Posted by Dinah on November 14, 2003, at 20:01:33

In reply to Re: Worried about today's session » Dinah, posted by mair on November 14, 2003, at 14:44:27

No, I agree that last session was not his finest hour. But he redeemed himself today beautifully. In fact he was so wonderful that I feel like I want to give something back to him, and have been wracking my brains for something I've refused to try to do, or something I've refused to share.

I don't feel as warm and fuzzy as I do after my favorite sessions. But I do feel like we accomplished a lot, and I'm still in one piece.

First of all he finally agreed to stop using the euphemism "frustrated" when really he means he's angry. :)

When I brought it up, he expressed the same concern that I had. That it seems unproductive to challenge me if I then am too upset to take in and remember what he's challenged me about. But I persevered and asked that even if it's difficult and annoying for him, could he please continue to try because I sometimes thought we were got too comfortable and didn't really work on issues enough.

Then I asked if he could continue challenging me without getting angry if I fell apart sometimes. He answered that he wished he could promise that, but he couldn't. He did agree (and said he already tries) to remember that I'm doing my best. And I asked him to try to make sure I'm patched together before sending me into the world.

So we worked on the matter today. He asked me if it was ok to challenge me over the "Everything's going to be ok" issue. He wants me to take more responsibility for my part of making everything ok. I want him to continue saying it with conviction and without reservations like "Everything's ok with me, is it ok with you". So he wanted to know what it meant for me to hear him say it. And we worked out a compromise. He would say it, but I would add something before or after to show that I recognized my responsibility. It was a tough negotiation, and it was tough to explain why it was so important to me.

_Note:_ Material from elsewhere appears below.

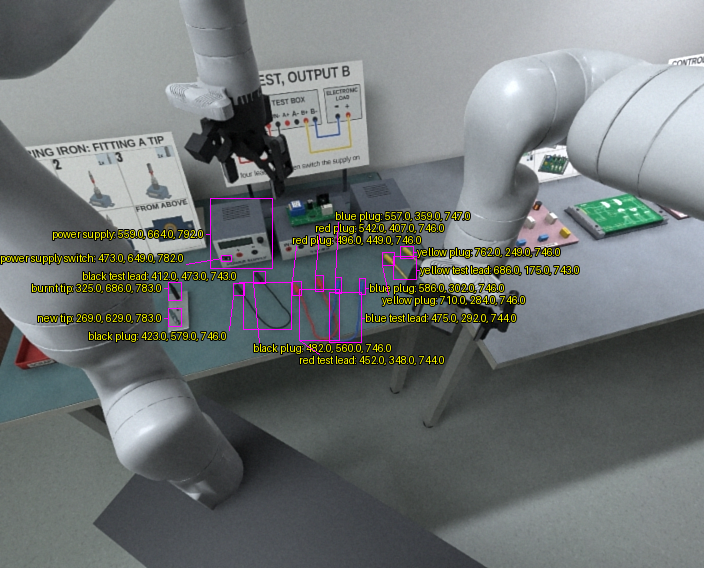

I lost my words many times during the process. My cognitive functioning declined enough that I was getting frustrated trying to understand what he was saying. All the conditions were in place for this session to go as badly as last. But this time, he helped calm me as I was getting frustrated. He not only gave me time to find words but he helped by asking questions. And he put things several ways if I was having trouble understanding.

So it all worked out very well. I was still overstimulated when I left, but I had avoided meltdown. I seriously doubt it will go this well every time he chooses to challenge me. But it does give me a good model of being challenged and being able to survive it.

I still want some of the sessions to be warm and fuzzy and safe feeling though. I hope we can balance it.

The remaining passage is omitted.